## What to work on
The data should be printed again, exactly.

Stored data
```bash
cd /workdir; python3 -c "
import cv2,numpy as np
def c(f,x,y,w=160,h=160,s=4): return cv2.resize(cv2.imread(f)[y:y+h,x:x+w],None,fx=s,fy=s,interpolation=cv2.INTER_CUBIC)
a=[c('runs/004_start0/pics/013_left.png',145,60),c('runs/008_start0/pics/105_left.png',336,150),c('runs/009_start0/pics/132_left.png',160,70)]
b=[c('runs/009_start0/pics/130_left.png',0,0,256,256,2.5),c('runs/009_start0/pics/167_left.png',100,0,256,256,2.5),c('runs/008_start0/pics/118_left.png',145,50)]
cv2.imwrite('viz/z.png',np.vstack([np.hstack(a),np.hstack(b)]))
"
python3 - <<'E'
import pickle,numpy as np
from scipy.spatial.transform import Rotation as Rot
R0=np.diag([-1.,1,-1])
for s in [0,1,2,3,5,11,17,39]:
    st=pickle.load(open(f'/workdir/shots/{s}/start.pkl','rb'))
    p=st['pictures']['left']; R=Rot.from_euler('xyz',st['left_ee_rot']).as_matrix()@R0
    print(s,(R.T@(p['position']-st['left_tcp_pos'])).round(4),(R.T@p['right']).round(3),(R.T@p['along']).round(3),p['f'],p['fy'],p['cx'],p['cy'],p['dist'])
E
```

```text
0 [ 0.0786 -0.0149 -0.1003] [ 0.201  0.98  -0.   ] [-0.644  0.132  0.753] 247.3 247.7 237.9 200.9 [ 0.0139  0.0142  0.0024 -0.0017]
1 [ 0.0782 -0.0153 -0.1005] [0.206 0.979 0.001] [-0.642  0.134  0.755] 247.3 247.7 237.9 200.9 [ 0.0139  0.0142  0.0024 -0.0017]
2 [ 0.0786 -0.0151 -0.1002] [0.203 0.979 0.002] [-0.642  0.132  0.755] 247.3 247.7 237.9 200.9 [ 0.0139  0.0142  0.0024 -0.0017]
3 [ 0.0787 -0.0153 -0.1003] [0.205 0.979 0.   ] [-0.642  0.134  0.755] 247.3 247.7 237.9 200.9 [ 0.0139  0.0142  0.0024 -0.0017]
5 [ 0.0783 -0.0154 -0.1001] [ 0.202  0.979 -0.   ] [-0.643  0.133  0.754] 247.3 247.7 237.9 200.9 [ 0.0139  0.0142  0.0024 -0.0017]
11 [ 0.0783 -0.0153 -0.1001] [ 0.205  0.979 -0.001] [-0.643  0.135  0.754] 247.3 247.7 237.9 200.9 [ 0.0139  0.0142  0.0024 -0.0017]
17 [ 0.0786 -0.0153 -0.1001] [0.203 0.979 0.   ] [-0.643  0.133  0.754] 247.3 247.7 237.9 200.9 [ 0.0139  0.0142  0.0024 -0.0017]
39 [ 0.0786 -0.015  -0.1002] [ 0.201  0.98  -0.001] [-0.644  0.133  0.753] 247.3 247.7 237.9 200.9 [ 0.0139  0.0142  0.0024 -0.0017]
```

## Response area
```bash
cd /workdir; python3 -c "
import cv2,numpy as np
def c(f,x,y,w=160,h=160,s=4): return cv2.resize(cv2.imread(f)[y:y+h,x:x+w],None,fx=s,fy=s,interpolation=cv2.INTER_CUBIC)
a=[c('runs/004_start0/pics/013_left.png',145,60),c('runs/008_start0/pics/105_left.png',336,150),c('runs/009_start0/pics/132_left.png',160,70)]
b=[c('runs/009_start0/pics/130_left.png',0,0,256,256,2.5),c('runs/009_start0/pics/167_left.png',100,0,256,256,2.5),c('runs/008_start0/pics/118_left.png',145,50)]
cv2.imwrite('viz/z.png',np.vstack([np.hstack(a),np.hstack(b)]))
"
python3 - <<'E'
import pickle,numpy as np
from scipy.spatial.transform import Rotation as Rot
R0=np.diag([-1.,1,-1])
for s in [0,1,2,3,5,11,17,39]:
    st=pickle.load(open(f'/workdir/shots/{s}/start.pkl','rb'))
    p=st['pictures']['left']; R=Rot.from_euler('xyz',st['left_ee_rot']).as_matrix()@R0
    print(s,(R.T@(p['position']-st['left_tcp_pos'])).round(4),(R.T@p['right']).round(3),(R.T@p['along']).round(3),p['f'],p['fy'],p['cx'],p['cy'],p['dist'])
E
```

```text
0 [ 0.0786 -0.0149 -0.1003] [ 0.201  0.98  -0.   ] [-0.644  0.132  0.753] 247.3 247.7 237.9 200.9 [ 0.0139  0.0142  0.0024 -0.0017]
1 [ 0.0782 -0.0153 -0.1005] [0.206 0.979 0.001] [-0.642  0.134  0.755] 247.3 247.7 237.9 200.9 [ 0.0139  0.0142  0.0024 -0.0017]
2 [ 0.0786 -0.0151 -0.1002] [0.203 0.979 0.002] [-0.642  0.132  0.755] 247.3 247.7 237.9 200.9 [ 0.0139  0.0142  0.0024 -0.0017]
3 [ 0.0787 -0.0153 -0.1003] [0.205 0.979 0.   ] [-0.642  0.134  0.755] 247.3 247.7 237.9 200.9 [ 0.0139  0.0142  0.0024 -0.0017]
5 [ 0.0783 -0.0154 -0.1001] [ 0.202  0.979 -0.   ] [-0.643  0.133  0.754] 247.3 247.7 237.9 200.9 [ 0.0139  0.0142  0.0024 -0.0017]
11 [ 0.0783 -0.0153 -0.1001] [ 0.205  0.979 -0.001] [-0.643  0.135  0.754] 247.3 247.7 237.9 200.9 [ 0.0139  0.0142  0.0024 -0.0017]
17 [ 0.0786 -0.0153 -0.1001] [0.203 0.979 0.   ] [-0.643  0.133  0.754] 247.3 247.7 237.9 200.9 [ 0.0139  0.0142  0.0024 -0.0017]
39 [ 0.0786 -0.015  -0.1002] [ 0.201  0.98  -0.001] [-0.644  0.133  0.753] 247.3 247.7 237.9 200.9 [ 0.0139  0.0142  0.0024 -0.0017]
```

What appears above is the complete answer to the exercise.